Tuesday, October 14, 2008

I again ask for evidence: vote "No" on Proposition 300

Proposition 300 this year is the question of a pay raise for the legislature, referred to the voters by the Commission on Salaries for Elective State Officers. It's more modest than that proposed in 2006: a $6000 raise to $30,000 per year, as opposed to a $12,000 raise to $36,000 per year.

In the voter guide, the Arizona Advocacy Network recommends that we pass the measure so that the legislators don't have to come to rely on special interests to pay their keep. Baloney!--bribery is prosecutable and we can vote out of office those who offer legal quid pro quo. There is nevertheless something to be said for raising the salary: running for the legislature is currently unattractive to those of modest means who simply cannot abandon their jobs or businesses for a third of the year. I'd say that the low salary keeps class warriors out, but it doesn't: socialized medicine proponent Phil Lopes is an obvious example of that.

Perhaps if we raise the salary a bit, we can in the long term attract not only those of more modest means, but those of more modest attitudes. To take the financial hit being a legislator entails, one must value power more than the lost income. For "crusader" types, who see themselves as God's gift to Arizona--I'm thinking of Lopes, and Russel Pearce, too--the choice is clear. But this is mere speculation; I have no real-world reason to believe that the legislature will become less ideological at the margin were salaries to be raised.

Most arguments in favor of a "no" vote are stupid. The most common is simple disapproval of the current legislators: they don't "deserve" a raise. That's not what this question is about; the proper ballot line on which to show disapproval of a legislator is that corresponding to the legislative race. Similarly, Governor Napolitano's take, that the legislators shouldn't get raises because many other Arizonans aren't getting raises, is stupid. We don't determine wages and salaries by a toddler's concept of fairness (the "Daddy Model"), we determine it based on our guess as to what the extra money spent will get us.

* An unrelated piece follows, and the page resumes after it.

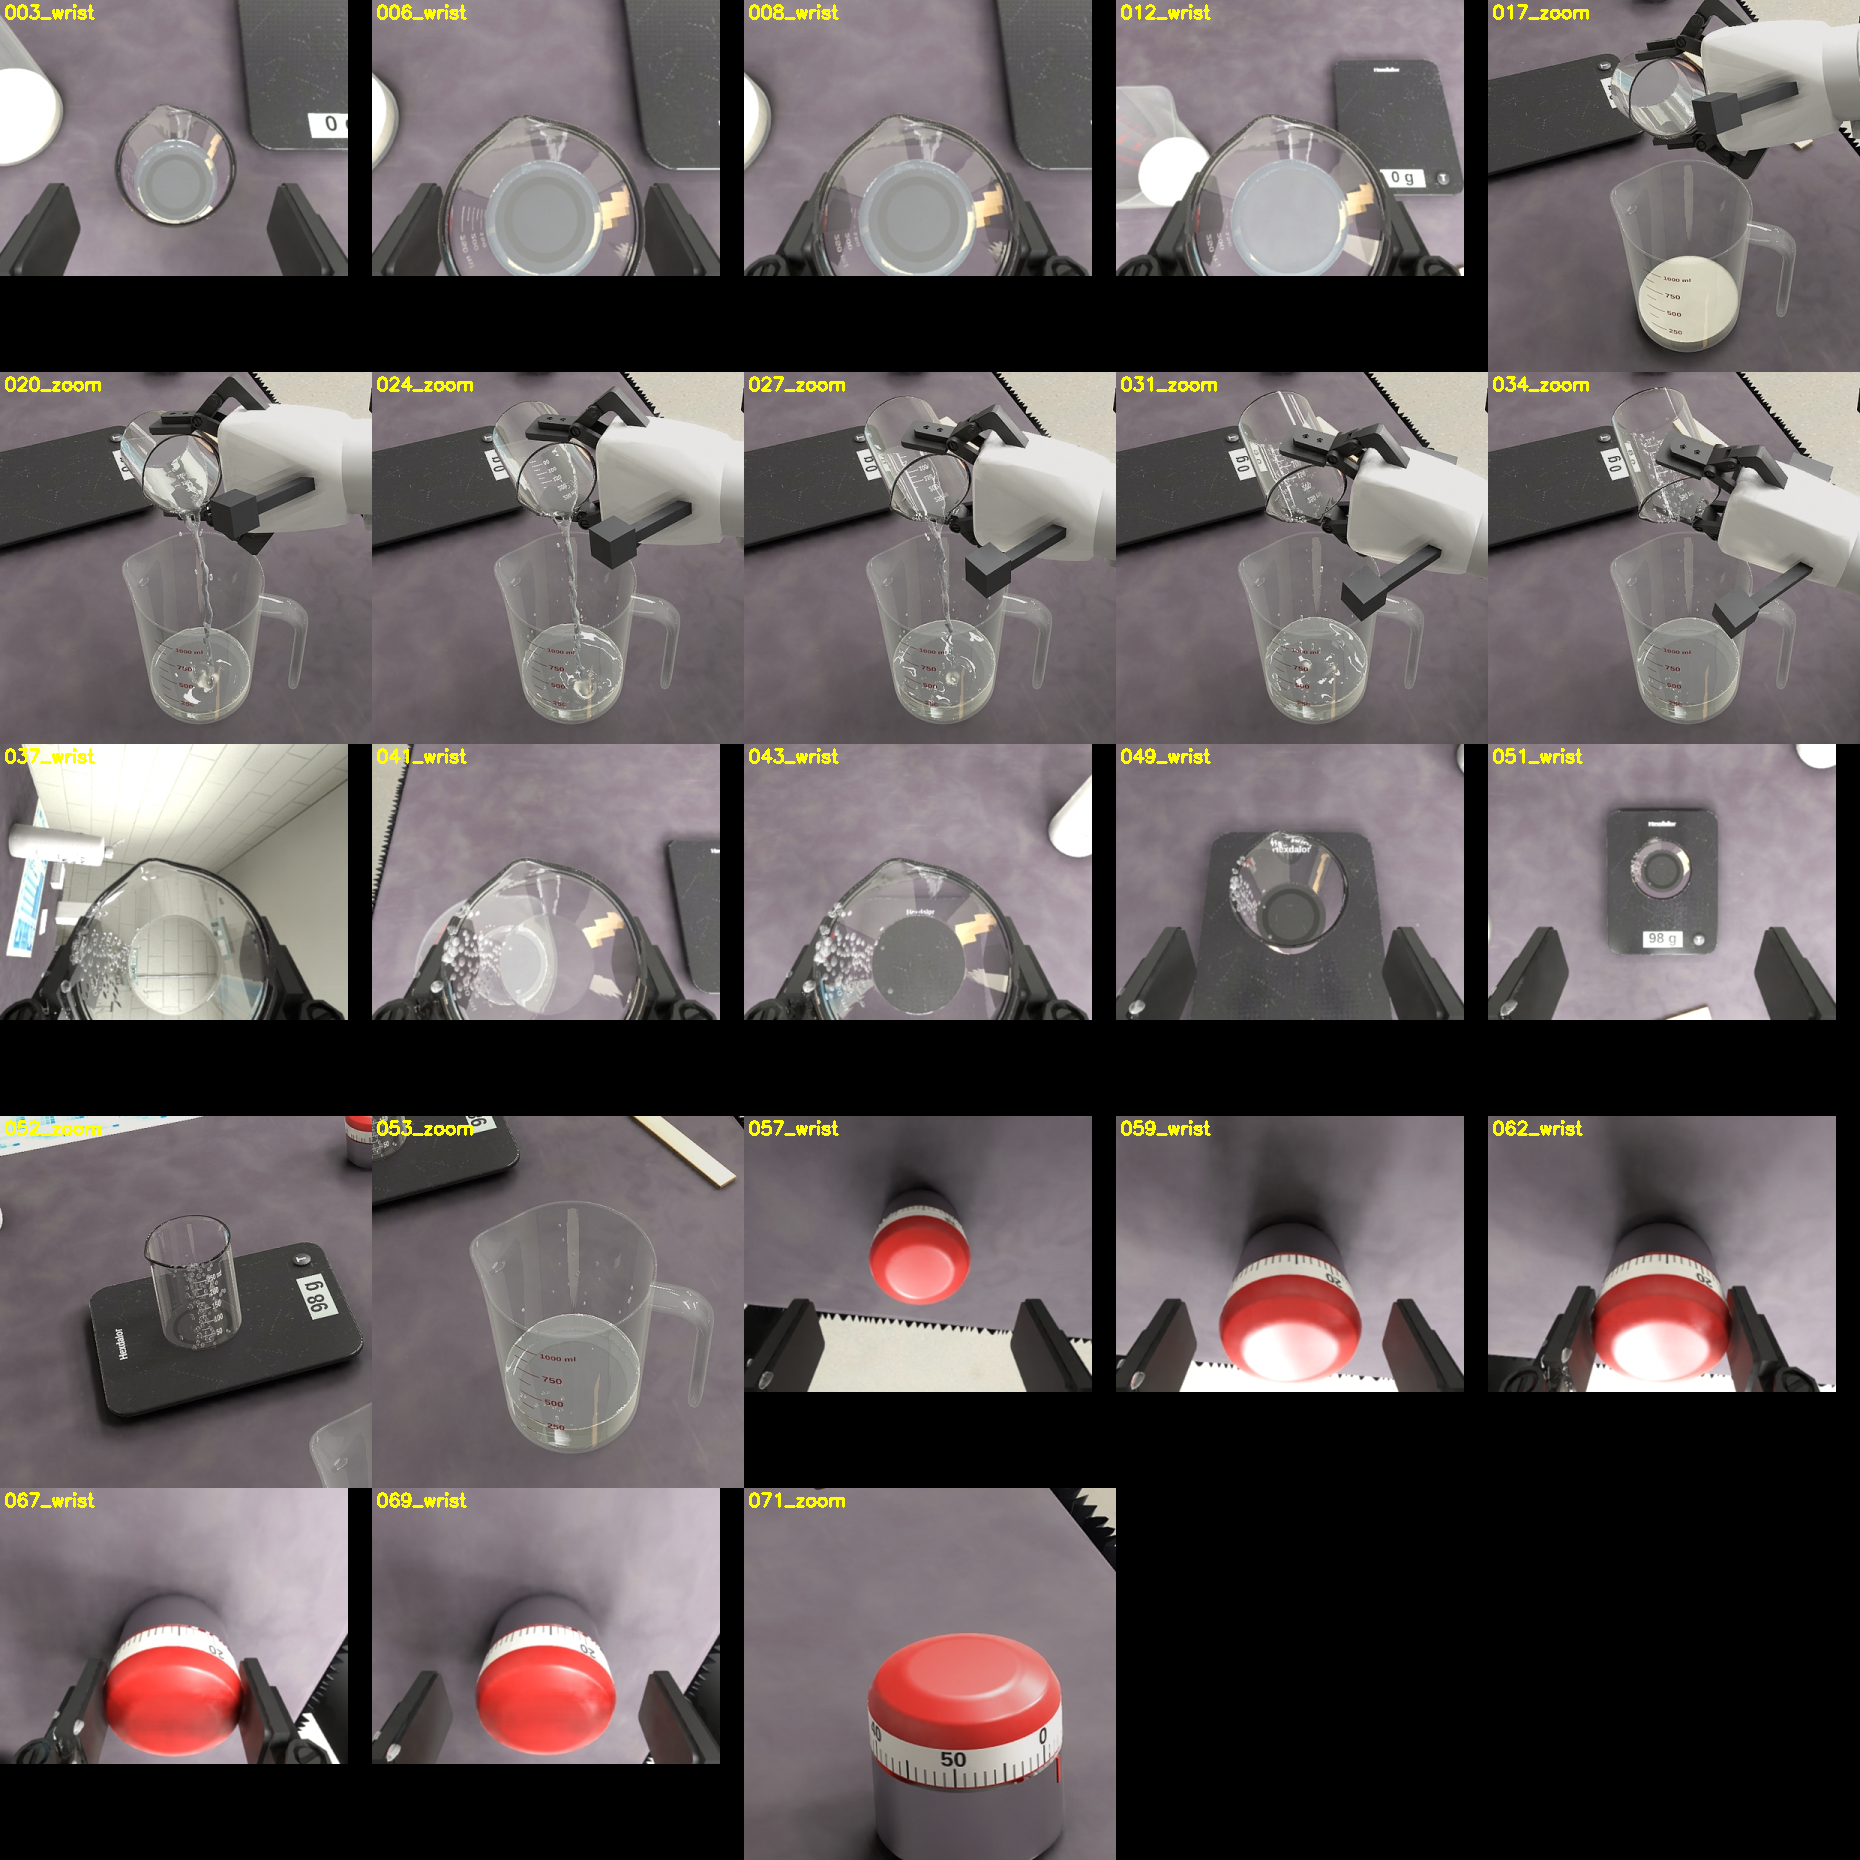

I've noted that libertarians of the vulgar sort are very uncomfortable with the idea that laws can change and dead set in their flighty utopianism against mechanisms to change the law: Libertarian Party candidate for US Congress Powell Gammill gives us an example of this in his piece in the voter guide (linked above). We get a daffy anarchist credo, followed by Ernest Hancock's insightless slogan ("Freedom's the answer; what's the question?"), followed by an assertion that the legislature ought simply pass a budget and go home. Nonsense!--the way Gammill puts it, the legislature oughtn't legislate, forget what's written in the AZ Constitution and forget the good of the people of the State!

Shake the stupid out of it, and Gammill is nonetheless on to something. The Legislature doesn't go home when it should. It delays important business to spend time on nonsense. A raise might benefit us in the long run by attracting marginally better candidates, but we have no short-run evidence that a raise would do us good. As was the case with Tucson Prop 403, I want to see some signs that this is needed: the legislators prioritizing important matters and hurrying to get home to run their businesses or work their jobs and pay the bills. Say "No" to the raise again.